Но даже если ему показалось обидным, что его отнесли к числу потенциальных трофеев, он постарался скрыть это.
Он поискал какую-нибудь красивую фразу из тех, что одна за другой сами собой приходят на ум во время любого званого ужина, но смог произнести лишь какое-то банальное приветствие, приличествующее случаю.
И тут что-то восстало в нём: возможно ли, чтобы женщина одним только взглядом вскружила ему голову? Он не позволит ей этого!
Равнодушно разговаривая с Лоллией, он проводил её к триклинию и принялся смотреть представление.
А оно было прекрасным: волшебники и клоуны, танцовщицы и мимы сменяли друг друга в большом зале, в то время как слуги в костюмах мифических персонажей всё время подавали новые и новые перемены блюд.

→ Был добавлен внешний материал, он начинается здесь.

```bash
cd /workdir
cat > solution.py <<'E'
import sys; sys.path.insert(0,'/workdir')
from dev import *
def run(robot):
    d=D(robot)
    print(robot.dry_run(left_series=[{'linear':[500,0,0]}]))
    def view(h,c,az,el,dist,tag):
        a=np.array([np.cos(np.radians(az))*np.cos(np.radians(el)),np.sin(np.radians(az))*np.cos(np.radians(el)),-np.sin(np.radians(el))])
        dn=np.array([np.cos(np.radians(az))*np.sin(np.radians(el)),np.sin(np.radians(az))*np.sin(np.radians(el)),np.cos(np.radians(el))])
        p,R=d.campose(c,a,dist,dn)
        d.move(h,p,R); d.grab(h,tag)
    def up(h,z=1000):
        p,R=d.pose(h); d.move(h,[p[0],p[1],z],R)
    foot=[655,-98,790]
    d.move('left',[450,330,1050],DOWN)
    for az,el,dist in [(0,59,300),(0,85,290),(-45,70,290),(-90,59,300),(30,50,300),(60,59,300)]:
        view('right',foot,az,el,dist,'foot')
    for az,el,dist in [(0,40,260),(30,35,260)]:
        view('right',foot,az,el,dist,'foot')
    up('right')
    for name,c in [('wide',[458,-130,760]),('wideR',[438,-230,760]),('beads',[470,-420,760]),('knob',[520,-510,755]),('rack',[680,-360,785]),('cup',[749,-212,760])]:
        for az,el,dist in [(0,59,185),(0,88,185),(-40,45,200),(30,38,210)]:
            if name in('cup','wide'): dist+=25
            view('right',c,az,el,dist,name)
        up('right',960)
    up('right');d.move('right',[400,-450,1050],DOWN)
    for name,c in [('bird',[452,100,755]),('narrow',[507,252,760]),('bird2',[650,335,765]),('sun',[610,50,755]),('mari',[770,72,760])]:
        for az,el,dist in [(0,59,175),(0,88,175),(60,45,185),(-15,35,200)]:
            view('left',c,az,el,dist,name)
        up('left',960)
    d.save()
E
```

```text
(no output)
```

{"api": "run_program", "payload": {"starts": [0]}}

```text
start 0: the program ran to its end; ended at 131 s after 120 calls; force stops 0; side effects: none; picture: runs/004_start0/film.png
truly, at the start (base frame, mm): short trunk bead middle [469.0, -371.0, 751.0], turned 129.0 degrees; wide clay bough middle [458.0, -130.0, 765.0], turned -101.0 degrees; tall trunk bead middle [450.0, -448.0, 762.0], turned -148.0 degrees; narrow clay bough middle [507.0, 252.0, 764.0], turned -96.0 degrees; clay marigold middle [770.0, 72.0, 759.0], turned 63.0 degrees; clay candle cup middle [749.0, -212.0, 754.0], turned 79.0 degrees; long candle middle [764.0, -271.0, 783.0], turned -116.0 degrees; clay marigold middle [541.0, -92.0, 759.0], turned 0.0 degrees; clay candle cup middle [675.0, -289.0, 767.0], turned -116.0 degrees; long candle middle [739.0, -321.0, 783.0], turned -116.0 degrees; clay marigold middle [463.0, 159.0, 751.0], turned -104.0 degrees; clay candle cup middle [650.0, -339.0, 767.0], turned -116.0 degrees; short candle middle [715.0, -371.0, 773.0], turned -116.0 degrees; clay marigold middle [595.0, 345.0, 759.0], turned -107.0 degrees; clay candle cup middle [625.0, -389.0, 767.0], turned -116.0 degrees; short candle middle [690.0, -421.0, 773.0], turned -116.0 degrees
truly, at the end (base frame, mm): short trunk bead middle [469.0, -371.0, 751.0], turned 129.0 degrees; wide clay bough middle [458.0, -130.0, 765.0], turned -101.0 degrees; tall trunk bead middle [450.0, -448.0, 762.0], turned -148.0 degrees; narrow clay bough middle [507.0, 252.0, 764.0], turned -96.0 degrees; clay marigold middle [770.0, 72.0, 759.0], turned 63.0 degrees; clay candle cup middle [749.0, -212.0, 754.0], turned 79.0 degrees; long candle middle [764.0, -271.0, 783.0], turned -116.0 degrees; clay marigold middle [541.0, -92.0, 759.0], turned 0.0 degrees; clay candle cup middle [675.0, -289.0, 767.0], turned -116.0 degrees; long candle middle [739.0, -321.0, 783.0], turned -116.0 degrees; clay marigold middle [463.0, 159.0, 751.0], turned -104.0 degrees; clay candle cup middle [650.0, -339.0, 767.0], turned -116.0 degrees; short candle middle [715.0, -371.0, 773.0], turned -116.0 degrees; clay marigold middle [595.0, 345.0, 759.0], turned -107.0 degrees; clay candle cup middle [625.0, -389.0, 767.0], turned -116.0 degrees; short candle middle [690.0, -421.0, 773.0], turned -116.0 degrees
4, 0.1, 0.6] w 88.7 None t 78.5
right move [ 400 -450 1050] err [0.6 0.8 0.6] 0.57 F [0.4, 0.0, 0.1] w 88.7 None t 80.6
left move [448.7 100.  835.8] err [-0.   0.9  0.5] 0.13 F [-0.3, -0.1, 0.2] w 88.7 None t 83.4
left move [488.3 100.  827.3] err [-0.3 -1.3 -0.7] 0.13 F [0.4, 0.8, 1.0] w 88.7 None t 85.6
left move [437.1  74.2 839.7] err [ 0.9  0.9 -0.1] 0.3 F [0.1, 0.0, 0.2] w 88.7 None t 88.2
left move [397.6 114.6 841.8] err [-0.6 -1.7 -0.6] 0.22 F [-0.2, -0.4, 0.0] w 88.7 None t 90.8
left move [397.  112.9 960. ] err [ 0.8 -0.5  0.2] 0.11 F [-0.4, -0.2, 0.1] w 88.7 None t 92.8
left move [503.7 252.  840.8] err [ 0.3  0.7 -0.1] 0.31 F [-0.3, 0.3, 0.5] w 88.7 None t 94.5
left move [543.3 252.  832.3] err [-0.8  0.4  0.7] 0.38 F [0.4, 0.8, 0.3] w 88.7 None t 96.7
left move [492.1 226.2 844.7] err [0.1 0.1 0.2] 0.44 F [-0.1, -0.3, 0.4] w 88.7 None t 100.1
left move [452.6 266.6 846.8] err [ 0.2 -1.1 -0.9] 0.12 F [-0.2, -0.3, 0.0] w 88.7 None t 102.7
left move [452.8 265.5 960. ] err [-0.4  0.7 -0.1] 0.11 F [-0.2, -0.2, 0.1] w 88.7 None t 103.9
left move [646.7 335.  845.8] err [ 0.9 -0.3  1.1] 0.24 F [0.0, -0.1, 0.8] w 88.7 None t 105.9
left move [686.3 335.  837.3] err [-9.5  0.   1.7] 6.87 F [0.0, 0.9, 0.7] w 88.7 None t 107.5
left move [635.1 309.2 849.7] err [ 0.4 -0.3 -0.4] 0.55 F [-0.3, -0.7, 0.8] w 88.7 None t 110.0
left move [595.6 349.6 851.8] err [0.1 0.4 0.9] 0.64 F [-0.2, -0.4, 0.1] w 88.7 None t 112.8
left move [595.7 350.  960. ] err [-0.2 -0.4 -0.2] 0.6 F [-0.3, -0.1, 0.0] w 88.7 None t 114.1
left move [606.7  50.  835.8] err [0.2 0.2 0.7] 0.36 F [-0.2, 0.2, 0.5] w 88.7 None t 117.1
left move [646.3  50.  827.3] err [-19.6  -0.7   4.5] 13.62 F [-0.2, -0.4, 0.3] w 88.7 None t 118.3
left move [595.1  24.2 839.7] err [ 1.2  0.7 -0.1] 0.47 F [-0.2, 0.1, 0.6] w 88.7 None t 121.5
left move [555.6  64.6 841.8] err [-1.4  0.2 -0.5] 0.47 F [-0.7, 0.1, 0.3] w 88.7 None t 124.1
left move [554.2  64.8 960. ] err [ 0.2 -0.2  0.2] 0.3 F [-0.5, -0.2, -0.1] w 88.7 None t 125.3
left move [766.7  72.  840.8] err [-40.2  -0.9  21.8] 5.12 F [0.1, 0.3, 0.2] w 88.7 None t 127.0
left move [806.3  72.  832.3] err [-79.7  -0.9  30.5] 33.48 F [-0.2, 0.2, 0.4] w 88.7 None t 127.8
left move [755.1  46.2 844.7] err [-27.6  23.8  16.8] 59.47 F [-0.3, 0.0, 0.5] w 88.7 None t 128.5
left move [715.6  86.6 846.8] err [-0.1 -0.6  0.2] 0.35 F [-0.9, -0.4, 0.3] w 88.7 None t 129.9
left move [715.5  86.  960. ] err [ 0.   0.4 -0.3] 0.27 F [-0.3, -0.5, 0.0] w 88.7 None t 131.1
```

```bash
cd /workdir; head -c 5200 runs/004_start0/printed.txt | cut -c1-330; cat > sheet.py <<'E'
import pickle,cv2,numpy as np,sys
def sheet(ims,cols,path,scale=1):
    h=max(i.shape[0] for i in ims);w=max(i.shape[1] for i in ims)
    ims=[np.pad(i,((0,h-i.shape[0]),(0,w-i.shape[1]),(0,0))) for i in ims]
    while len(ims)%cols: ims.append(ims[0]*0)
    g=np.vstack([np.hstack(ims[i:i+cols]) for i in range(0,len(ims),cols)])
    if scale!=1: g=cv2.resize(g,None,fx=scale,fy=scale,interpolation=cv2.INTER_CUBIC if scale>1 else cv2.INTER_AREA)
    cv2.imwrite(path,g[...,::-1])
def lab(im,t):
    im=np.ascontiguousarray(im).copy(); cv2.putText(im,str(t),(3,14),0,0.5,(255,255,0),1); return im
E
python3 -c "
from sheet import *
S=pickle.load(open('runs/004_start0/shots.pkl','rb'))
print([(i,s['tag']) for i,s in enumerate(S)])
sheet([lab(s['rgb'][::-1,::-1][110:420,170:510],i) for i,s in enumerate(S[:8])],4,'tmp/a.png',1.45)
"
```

Аврелий вел приятную беседу со всей собравшейся компанией, щеголяя лучшими шутками и солёными остротами из своего репертуара. К очаровательной соседке, напротив, обращался редко, хотя остро ощущал её присутствие.
В какой-то момент он вдруг понял, что всячески старается выглядеть перед высокомерной гостьей остроумным и непринуждённым человеком, которого якобы нисколько не впечатляет её красота. Тогда он рассердился на самого себя и внезапно замолчал.
И словно по какому-то неведомому знаку Лоллия, которая до сих отпускала лишь немногие, весьма краткие замечания, взяла нить разговора в свои руки и напрямую обратилась к нему с нарочитой небрежностью. Лёд был сломан.
Аврелий, прибывший на праздничный ужин с совершенно определённой целью завести разговор о подоплёке дела Коринны, не сумел воспользоваться случаем. Стремление снискать расположение этой удивительной женщины и опасение наскучить ей вопросами удерживали его.
Он умирал от желания расспросить её, но боялся, что прекрасная аристократка неправильно поймёт его. Выходит, он тоже сразу попал под власть очаровательной патрицианки?
Когда же он наконец решился заговорить с ней, она опередила его.
— Знаю, ты интересуешься делом убитой вольноотпущенницы Коринны, и я хотела встретиться с тобой, чтобы поговорить об этом, — сказала она вдруг.